Thu, January 5, 2006 at 08:21AM A friend of mine, no longer a child, told me she’d just had 9 weeks of misery with pertussis – that’s whooping cough to us older people. Childhood whooping cough has decreased over the years, thanks to widespread immunization. By the 1970s there were only about 1000 cases a year reported in the USA. But since then it’s rebounded, up to about 35,000 cases a year. And many more may be undiagnosed or just not reported.
The disease in children begins like a cold – running nose, sore throat, and slight fever, which then progresses to a dry, hacking cough. A slight stimulus can provoke a prolonged paroxysm of coughing, ending with a sharply indrawn breath: the “whoop”. Complications – usually infections – are common.

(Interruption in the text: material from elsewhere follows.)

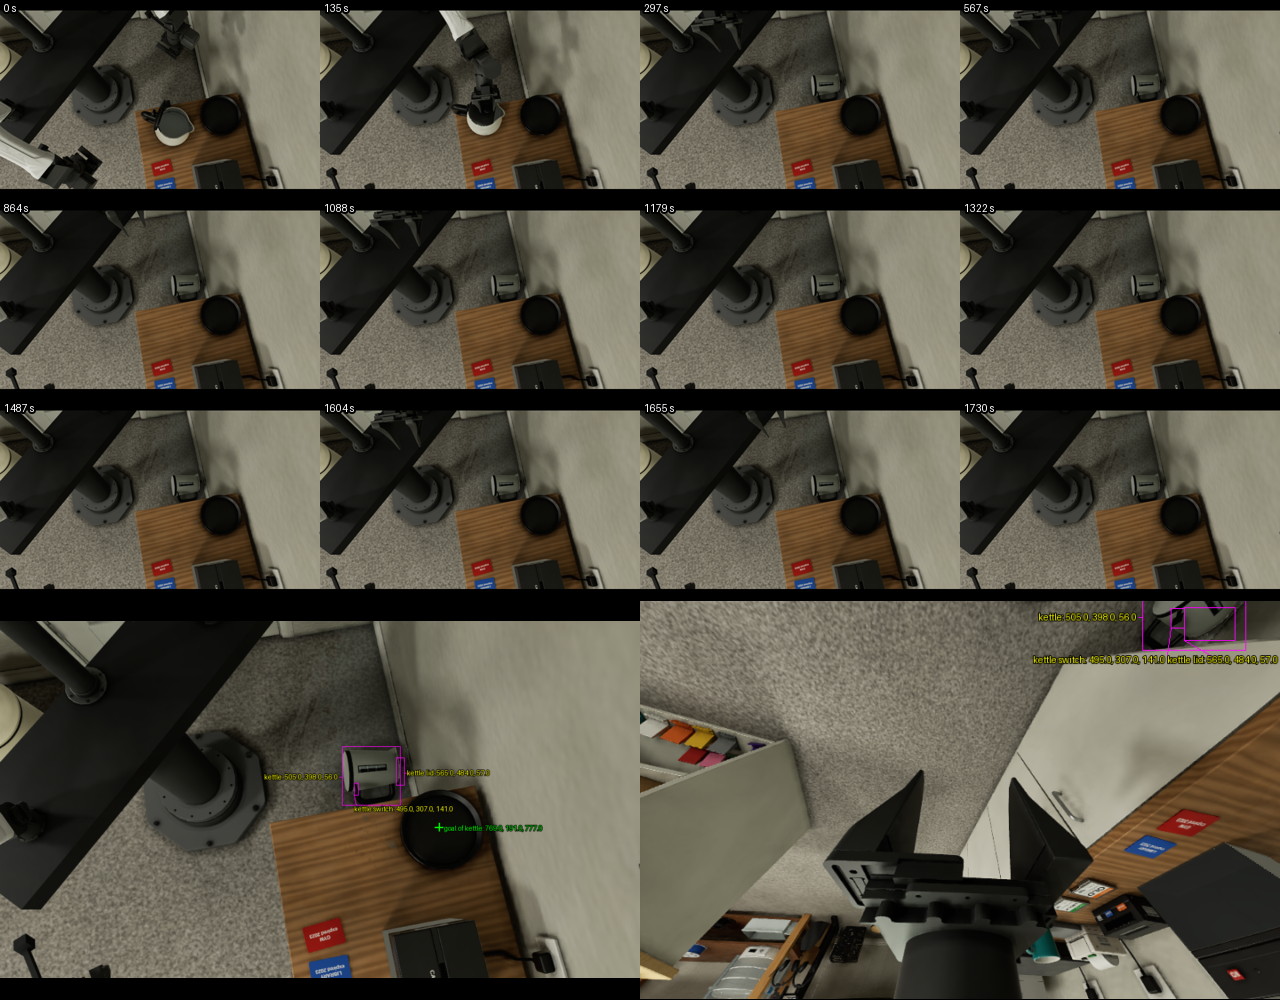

Adults don’t usually whoop with pertussis, but the coughing is extremely distressing, and can result in vomiting, urinary incontinence, and even a broken rib! It’s like a cold that won’t go away, associated with a severe dry cough that goes on for up to 10 weeks. Infectious complications are less common than in children.
Fortunately my friend had an astute doctor who diagnosed her promptly, and an antibiotic was able to block any infection. It seems that childhood immunizations wear off, leaving a large number of adults today who are susceptible to ‘non-whooping’ cough. A new pertussis vaccine for adults is now in development . . .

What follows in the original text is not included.